A marketing plan places your business in its competitive market and then matches your products or services with groups of people who want to buy them. It operates on four levels:
Your plan has to first address your competitive situation. You need to identify your competitors and look at out how they market their businesses. You have to find out who their customers are and why their customers buy from them. This lets you distinguish your business from your competitors.
The marketing plan identifies potential customers who might buy from you. You then determine whether they can afford your products or services, what they value, and how much they would be willing to pay. From this investigation, you can create a profile of your ideal customer.

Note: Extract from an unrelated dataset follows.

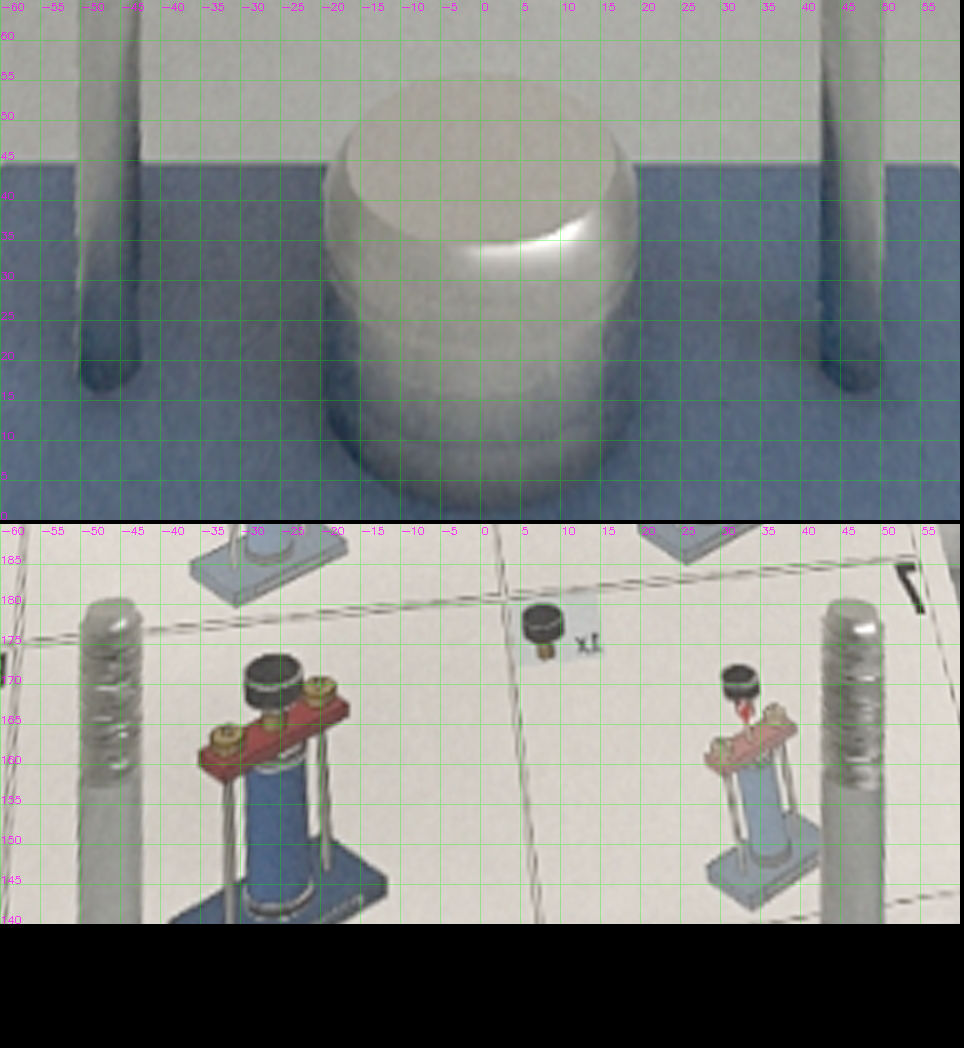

When you put together the information about your competitors, your business, and your potential customers, you can develop a corresponding marketing plan. It will detail how you plan to compete in the market and describe how you tell your potential customers about your products or services.
As your business grows, you can adjust your marketing plan to address any new developments. You may find new customer groups, buy a competitor, or add new products. Ideally, you’ll update your marketing plan annually to reflect anything new. Such a marketing plan covers all aspects of the sales end of your business.
To write a marketing plan for your business, you have to gather information, set realistic targets, and choose tactics that let you achieve your goals. The following steps lead you through the process of creating a marketing plan that can guide your business as it develops and grows.
Before you can plan for the future, you have to examine your present situation. Your business has strengths and weaknesses and so do your competitors. A situation analysis depends on your competitive environment. The Small Business Administration (SBA) has a lot of resources you can draw on for research and data. Try the Market Research and Competitive Analysis page to begin.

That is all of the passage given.